Anti-icing performance of the superhydrophobic surface with micro-cubic array structures fabricated by plasma etching

Abstract We designed and constructed a series of micro-cubic arrays on silicon surface by means of a selective plasma etching technology to explore the size effect of surface microstructure on anti-icing/icephobic performance in terms of ice adhesion strength and icing delay time in this work. It was confirmed that the micro-cubic array with the center-center spacing distance of 70μm could greatly delay the icing process to 1295s (∼two orders of magnitude comparing with that on the substrate surface). This type of micro-structures could entrap more air pockets underneath the water droplets to form the stable Cassie-Baxter wetting state, leading to lower actual solid/liquid contact areal fraction ∼8.15% and larger heat transfer barrier.
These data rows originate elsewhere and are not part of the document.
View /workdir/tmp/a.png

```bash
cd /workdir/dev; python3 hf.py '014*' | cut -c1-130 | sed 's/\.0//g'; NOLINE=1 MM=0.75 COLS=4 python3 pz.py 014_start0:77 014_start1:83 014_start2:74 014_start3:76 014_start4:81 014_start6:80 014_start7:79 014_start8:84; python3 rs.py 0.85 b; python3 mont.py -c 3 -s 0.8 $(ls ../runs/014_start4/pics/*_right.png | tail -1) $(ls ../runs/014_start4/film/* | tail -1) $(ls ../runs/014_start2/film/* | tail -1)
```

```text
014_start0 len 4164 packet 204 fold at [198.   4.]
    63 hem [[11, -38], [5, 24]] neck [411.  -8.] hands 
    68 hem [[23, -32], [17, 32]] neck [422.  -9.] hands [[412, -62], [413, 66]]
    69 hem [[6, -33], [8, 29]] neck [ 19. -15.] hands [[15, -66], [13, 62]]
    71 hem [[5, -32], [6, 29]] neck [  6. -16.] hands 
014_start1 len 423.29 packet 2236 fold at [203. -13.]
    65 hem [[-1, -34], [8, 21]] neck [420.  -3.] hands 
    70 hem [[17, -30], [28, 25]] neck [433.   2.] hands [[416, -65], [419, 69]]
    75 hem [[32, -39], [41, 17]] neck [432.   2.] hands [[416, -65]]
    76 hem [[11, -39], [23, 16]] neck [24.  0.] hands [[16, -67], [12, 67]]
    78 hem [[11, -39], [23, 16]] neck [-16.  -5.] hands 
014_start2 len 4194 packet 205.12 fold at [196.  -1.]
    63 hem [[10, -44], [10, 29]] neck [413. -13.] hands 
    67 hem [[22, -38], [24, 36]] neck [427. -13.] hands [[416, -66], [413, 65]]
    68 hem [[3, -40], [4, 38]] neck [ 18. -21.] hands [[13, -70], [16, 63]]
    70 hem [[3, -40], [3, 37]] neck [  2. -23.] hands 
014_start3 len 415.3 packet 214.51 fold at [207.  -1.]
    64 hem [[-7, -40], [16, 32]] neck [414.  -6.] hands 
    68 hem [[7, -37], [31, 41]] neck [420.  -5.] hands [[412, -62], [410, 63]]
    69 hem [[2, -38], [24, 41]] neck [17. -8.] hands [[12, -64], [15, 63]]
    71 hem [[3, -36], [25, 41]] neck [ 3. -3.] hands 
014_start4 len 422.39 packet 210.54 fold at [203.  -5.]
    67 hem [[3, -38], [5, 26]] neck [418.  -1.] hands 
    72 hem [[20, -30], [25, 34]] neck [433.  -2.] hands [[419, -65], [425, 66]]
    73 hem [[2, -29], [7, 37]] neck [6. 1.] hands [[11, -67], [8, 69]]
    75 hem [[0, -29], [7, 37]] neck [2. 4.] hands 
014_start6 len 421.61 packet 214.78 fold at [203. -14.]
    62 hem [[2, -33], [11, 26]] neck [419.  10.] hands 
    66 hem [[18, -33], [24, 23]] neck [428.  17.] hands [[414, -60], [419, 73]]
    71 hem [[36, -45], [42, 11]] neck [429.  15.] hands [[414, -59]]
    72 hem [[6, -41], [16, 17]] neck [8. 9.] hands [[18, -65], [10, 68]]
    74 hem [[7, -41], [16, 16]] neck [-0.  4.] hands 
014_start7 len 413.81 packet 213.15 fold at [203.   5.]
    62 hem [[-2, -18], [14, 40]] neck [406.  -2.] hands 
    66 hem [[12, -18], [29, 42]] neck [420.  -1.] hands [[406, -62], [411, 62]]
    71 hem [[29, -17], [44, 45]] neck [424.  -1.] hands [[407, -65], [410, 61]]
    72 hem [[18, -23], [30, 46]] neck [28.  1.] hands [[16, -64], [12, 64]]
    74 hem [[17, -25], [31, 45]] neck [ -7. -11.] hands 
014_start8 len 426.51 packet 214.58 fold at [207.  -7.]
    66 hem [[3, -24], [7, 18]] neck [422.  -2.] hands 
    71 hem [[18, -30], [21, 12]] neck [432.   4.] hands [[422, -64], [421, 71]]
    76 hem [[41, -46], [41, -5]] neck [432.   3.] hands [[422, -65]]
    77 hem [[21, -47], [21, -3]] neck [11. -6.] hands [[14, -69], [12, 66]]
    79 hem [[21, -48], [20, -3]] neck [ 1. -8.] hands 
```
Meanwhile, the special interface configuration is beneficial to the reduction in ice adhesion strength. As the temperature decreases, the wetting state with varied has shifted. The ice adhesion strength of the surface was as low as 16kPa with the center-center spacing distance of 30μm for the micro-cubic arrays. In this case, the entrapped air pockets act as the micro-cracks under the shear force, which leads to lower fracture critical stress. The understanding of the size effect of microstructures on the icing delay ability and ice adhesion strength will be beneficial to the design of ideal anti-icing/icephobic materials.